Tinangon juga memberi apresiasi kepada PW AMAN Sulut, atas consern-nya dalam penyelenggaraan pemilu, khususnya dengan digelarnya diskusi pendidikan politik kepemiluan.

“AMAN dalam pemilu tahun 2019 adalah pemantau pemilu terakreditasi di Bawaslu. Pada pilkada 2020 merupakan mitra KPU Sulut yang banyak berperan dalam program pendidikan pemilih (voters education), dan saat ini beberapa kader AMAN juga adalah penyelenggara pemilu,” ungkap mantan penasehat AMAN Sulut.

Terkait kedaulatan politik masyarakat adat di Sulut, dia menyinggung soal jejak historis kultural dalam peradaban masyarakat Minahasa khususnya. “Maka Sulut, khususnya Minahasa merupakan pionir demokrasi Indonesia,” tukasnya.

Demokrasi, menurut pendiri dan mantan Ketua Generasi Muda Minahasa (GMM) ini, telah berakar dalam kultur masyarakat Minahasa jauh sebelum kemerdekaan Indonesia, 17 Agustus 1945.

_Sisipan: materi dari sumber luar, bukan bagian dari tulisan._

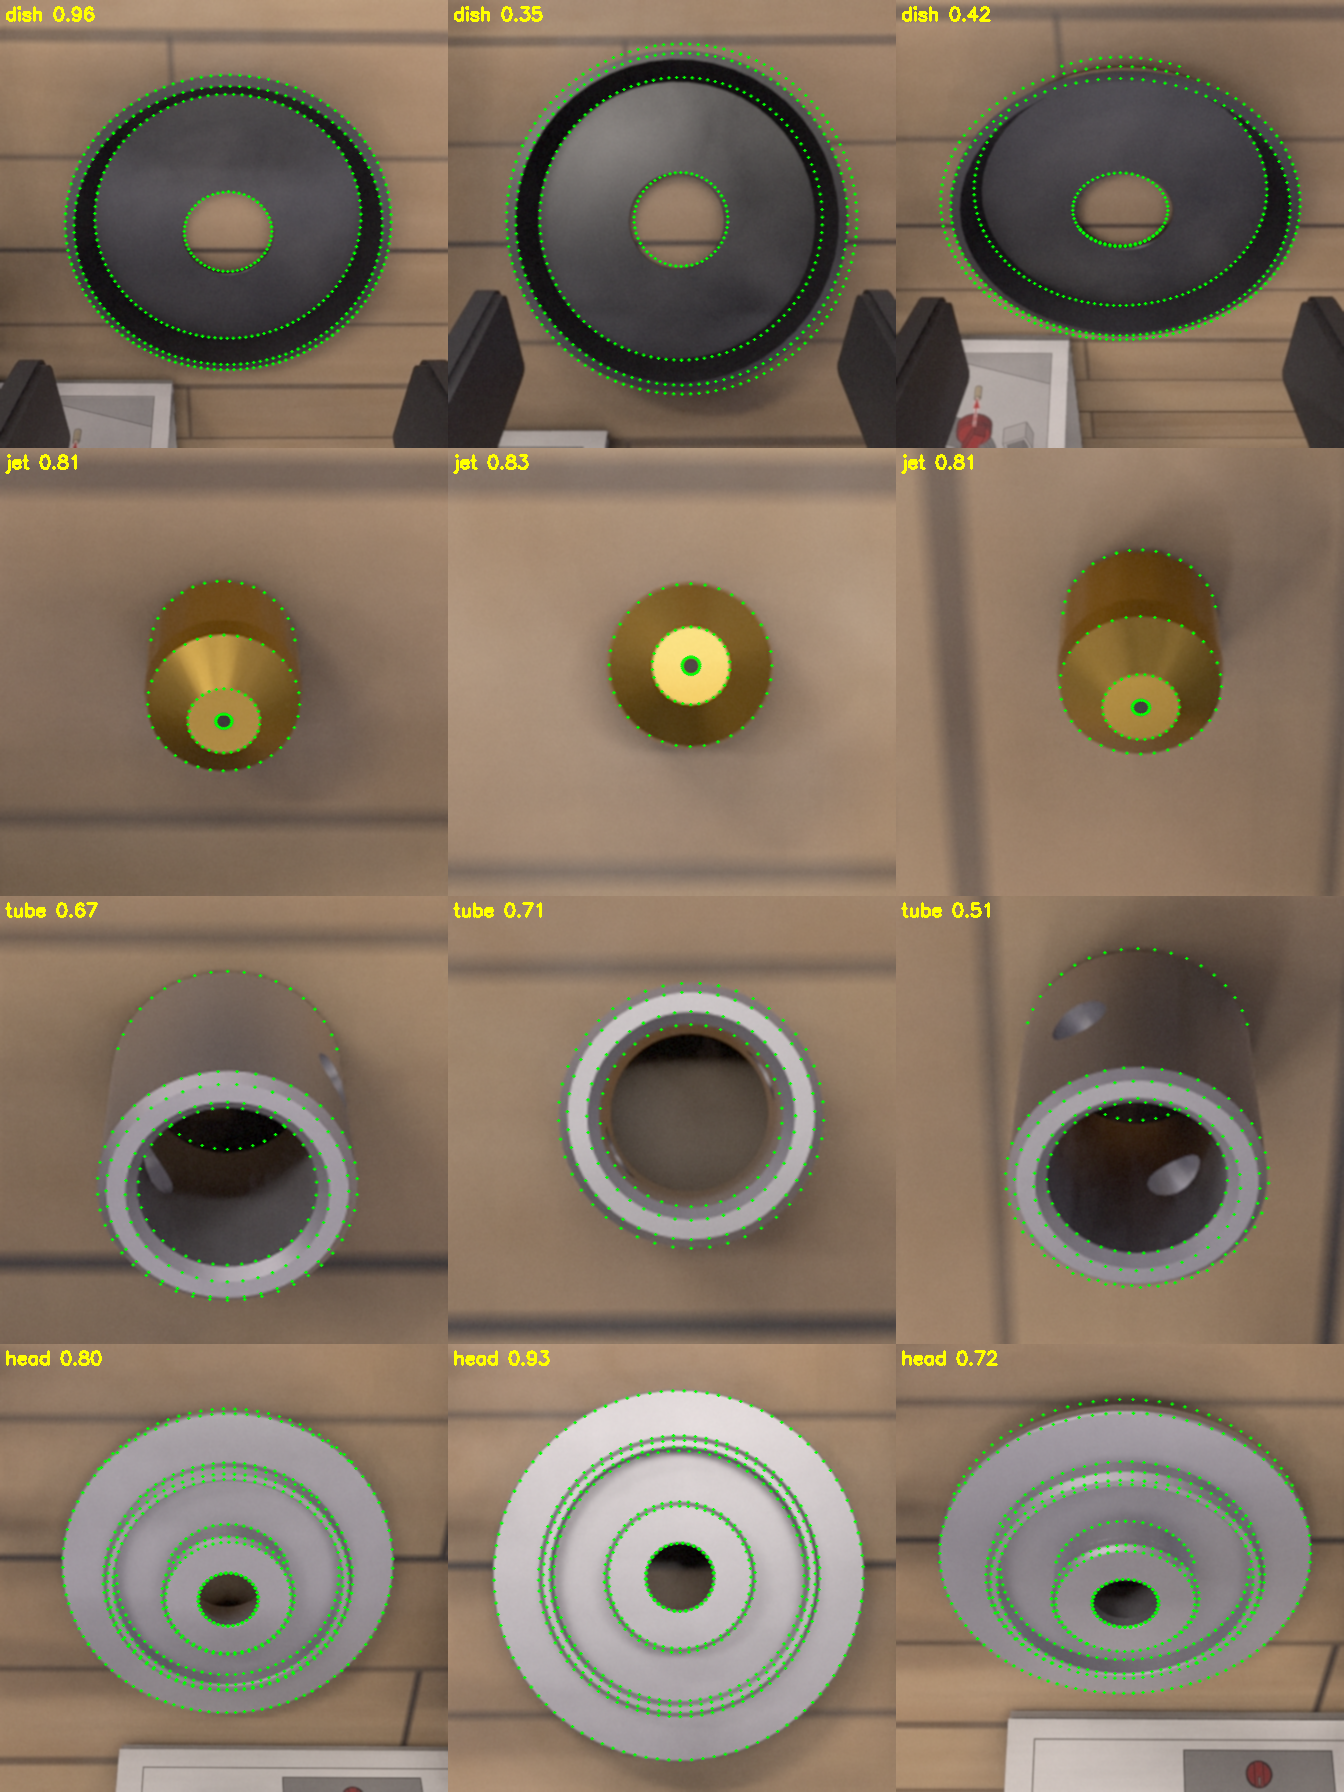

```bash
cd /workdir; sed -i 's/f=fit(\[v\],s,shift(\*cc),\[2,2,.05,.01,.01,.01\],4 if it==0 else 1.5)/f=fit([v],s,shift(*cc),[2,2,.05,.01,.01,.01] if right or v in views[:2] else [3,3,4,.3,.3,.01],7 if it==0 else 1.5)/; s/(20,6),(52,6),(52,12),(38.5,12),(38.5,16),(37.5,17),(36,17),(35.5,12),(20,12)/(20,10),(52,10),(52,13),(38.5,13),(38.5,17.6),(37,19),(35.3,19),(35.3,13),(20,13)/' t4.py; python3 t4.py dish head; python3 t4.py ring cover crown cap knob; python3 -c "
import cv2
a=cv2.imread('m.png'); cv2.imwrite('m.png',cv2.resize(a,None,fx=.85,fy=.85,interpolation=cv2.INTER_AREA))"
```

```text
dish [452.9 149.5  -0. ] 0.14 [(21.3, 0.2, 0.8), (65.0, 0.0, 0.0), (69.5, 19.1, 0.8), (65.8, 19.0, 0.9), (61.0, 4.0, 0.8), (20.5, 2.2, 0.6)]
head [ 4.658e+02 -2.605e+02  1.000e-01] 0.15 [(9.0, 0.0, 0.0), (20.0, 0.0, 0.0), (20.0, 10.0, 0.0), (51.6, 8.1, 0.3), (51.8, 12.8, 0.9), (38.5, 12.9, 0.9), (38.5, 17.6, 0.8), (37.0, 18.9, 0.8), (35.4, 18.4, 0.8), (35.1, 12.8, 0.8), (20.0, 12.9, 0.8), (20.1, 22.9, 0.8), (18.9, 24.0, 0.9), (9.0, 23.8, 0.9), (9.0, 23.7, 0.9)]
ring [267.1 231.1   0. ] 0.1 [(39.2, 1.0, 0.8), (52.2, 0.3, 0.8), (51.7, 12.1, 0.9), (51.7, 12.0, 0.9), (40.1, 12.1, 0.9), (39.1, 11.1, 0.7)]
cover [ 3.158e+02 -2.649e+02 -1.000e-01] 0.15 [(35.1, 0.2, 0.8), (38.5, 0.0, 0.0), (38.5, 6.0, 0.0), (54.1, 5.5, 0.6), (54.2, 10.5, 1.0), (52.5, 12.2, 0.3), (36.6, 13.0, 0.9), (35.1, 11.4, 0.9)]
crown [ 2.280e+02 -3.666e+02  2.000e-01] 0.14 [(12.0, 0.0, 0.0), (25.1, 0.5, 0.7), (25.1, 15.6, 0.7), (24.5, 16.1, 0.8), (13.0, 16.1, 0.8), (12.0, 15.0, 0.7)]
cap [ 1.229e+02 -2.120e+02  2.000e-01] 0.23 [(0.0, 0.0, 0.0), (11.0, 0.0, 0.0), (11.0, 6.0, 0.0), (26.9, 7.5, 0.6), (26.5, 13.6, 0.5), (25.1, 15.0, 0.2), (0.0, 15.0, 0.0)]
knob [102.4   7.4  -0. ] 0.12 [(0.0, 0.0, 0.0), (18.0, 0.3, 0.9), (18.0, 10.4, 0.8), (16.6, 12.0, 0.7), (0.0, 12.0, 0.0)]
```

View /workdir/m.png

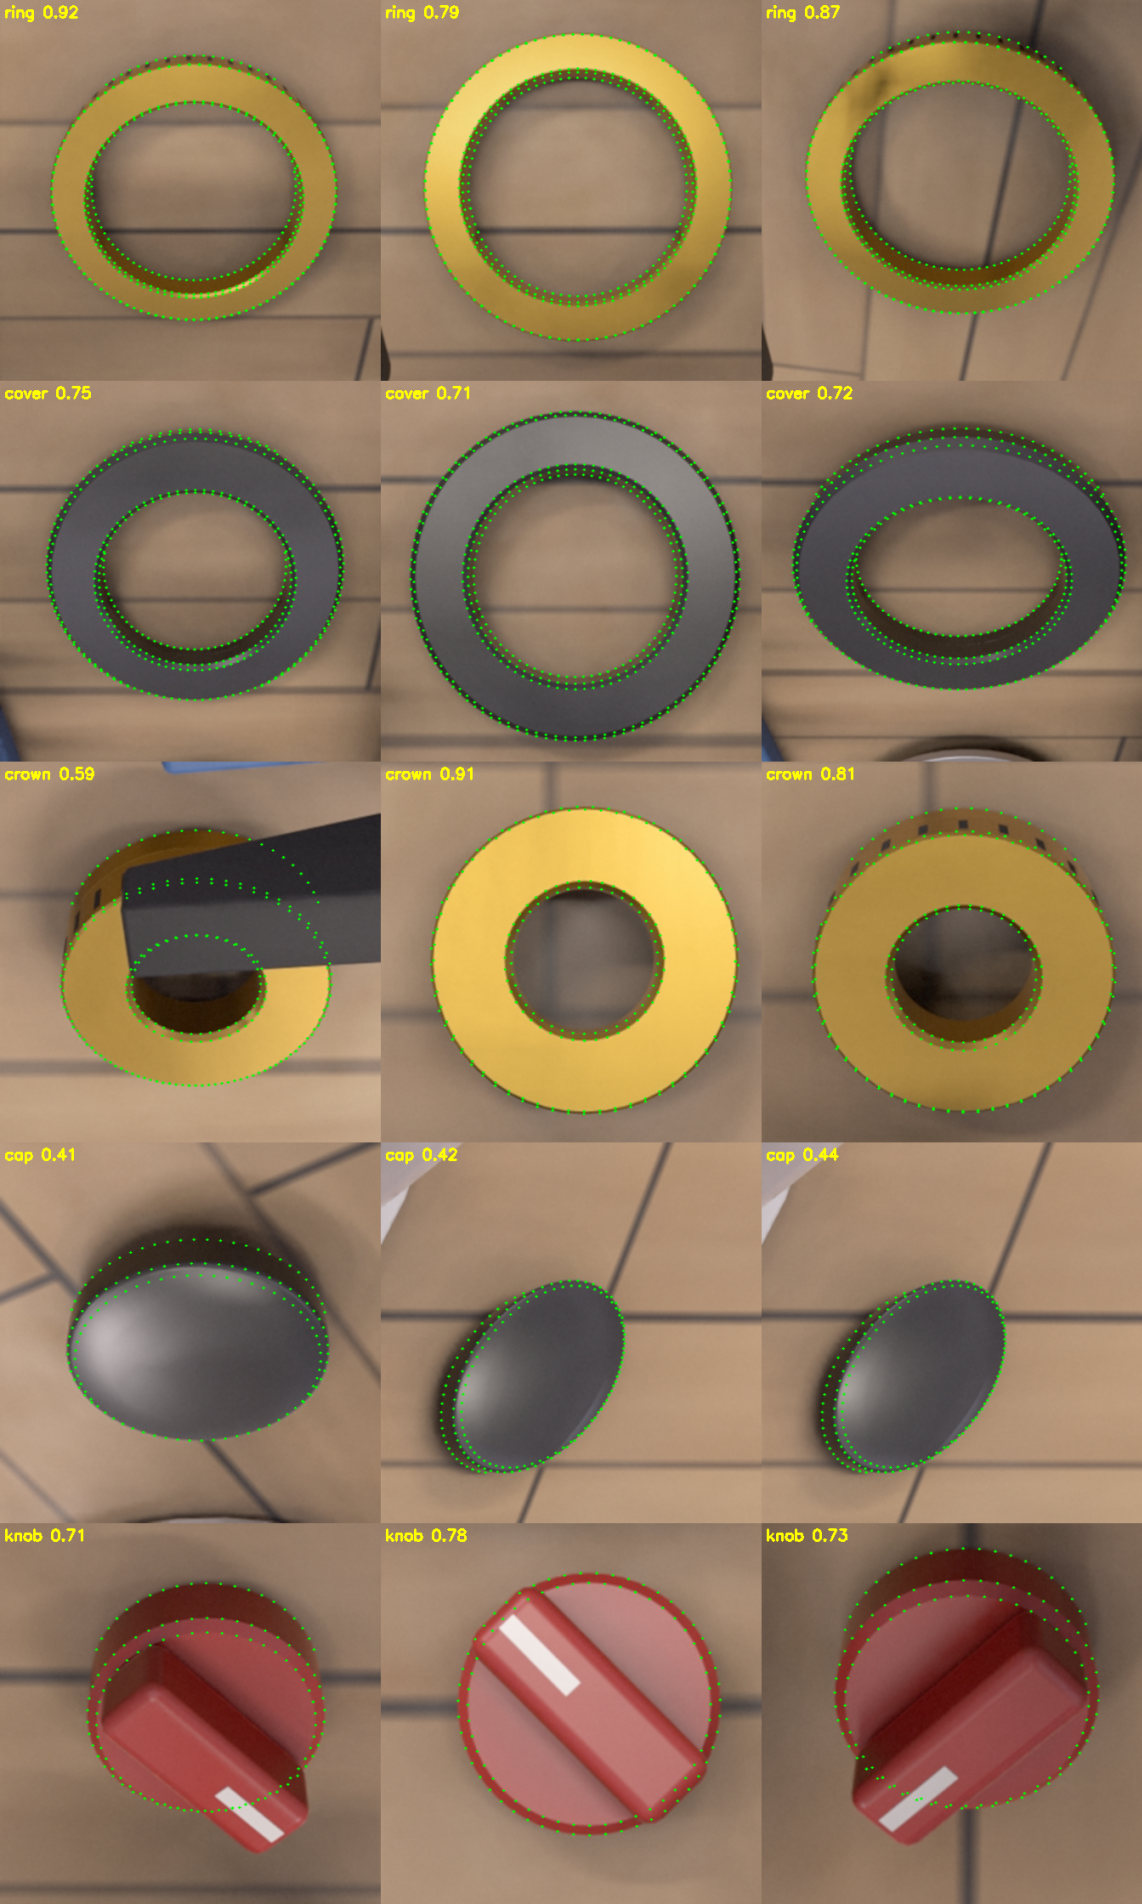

Hal tersebut, lanjut dia, dapat dilihat dari sistem masyarakat Minahasa tempo dulu yang tidak mengenal sistem kerajaan tetapi lebih mengutamakan musyawarah.

“Masyarakat Minahasa mulai dari ‘awu’ (keluarga), taranak, roong atau wanua hingga pakasaan lebih mengedepankan permusyawaratan dalam hikmat dan kebijaksanaan yang merupakan salah satu inti demokrasi,” tuturnya.

Lebih lanjut, Komisioner KPU Sulut ini menyebutkan, terkait Dewan Wali Pakasaan yang merupakan struktur kultural pengambilan keputusan oleh para perwakilan masyarakat di masing-masing wilayah (pakasaan).

Dari sisi demokrasi elektoral, dia mengatakan bahwa sebelum Indonesia merdeka, Minahasa telah mempraktekan pemilu melalui pemilihan ukung (hukum tua/kepala desa).

Juga, sambungnya, ada pemilu lokal sebelum 1945 untuk memilih anggota Minahasa Raad (Dewan Minahasa) yang merupakan lembaga legislatif di tanah adat Minahasa saat itu.

“Karena pengalaman historis kuktural tersebut, maka pasca proklamasi kemerdekaan, pemerintah Indonesia melakukan semacam ‘uji coba’ pemilu di 2 tempat yaitu Yogyakarta dan Minahasa pad atahun1951, sebelum pemilu nasional pertama pada tahun 1955,” ungkap mantan Ketua KPU Minahasa tersebut.

Dengan jejak historis kultural tersebut, lanjut dia, maka masyarakat adat ataupun ormas adat di Minahasa, harus mempertahankan predikat sebagai pionir demokrasi Indonesia dengan terus konsisten berpartisipasi mengawal pemilu yang LUBER dan Jurdil.

“Masyarakat adat, jangan golput!,” ungkap Tinangon dalam closing statementnya.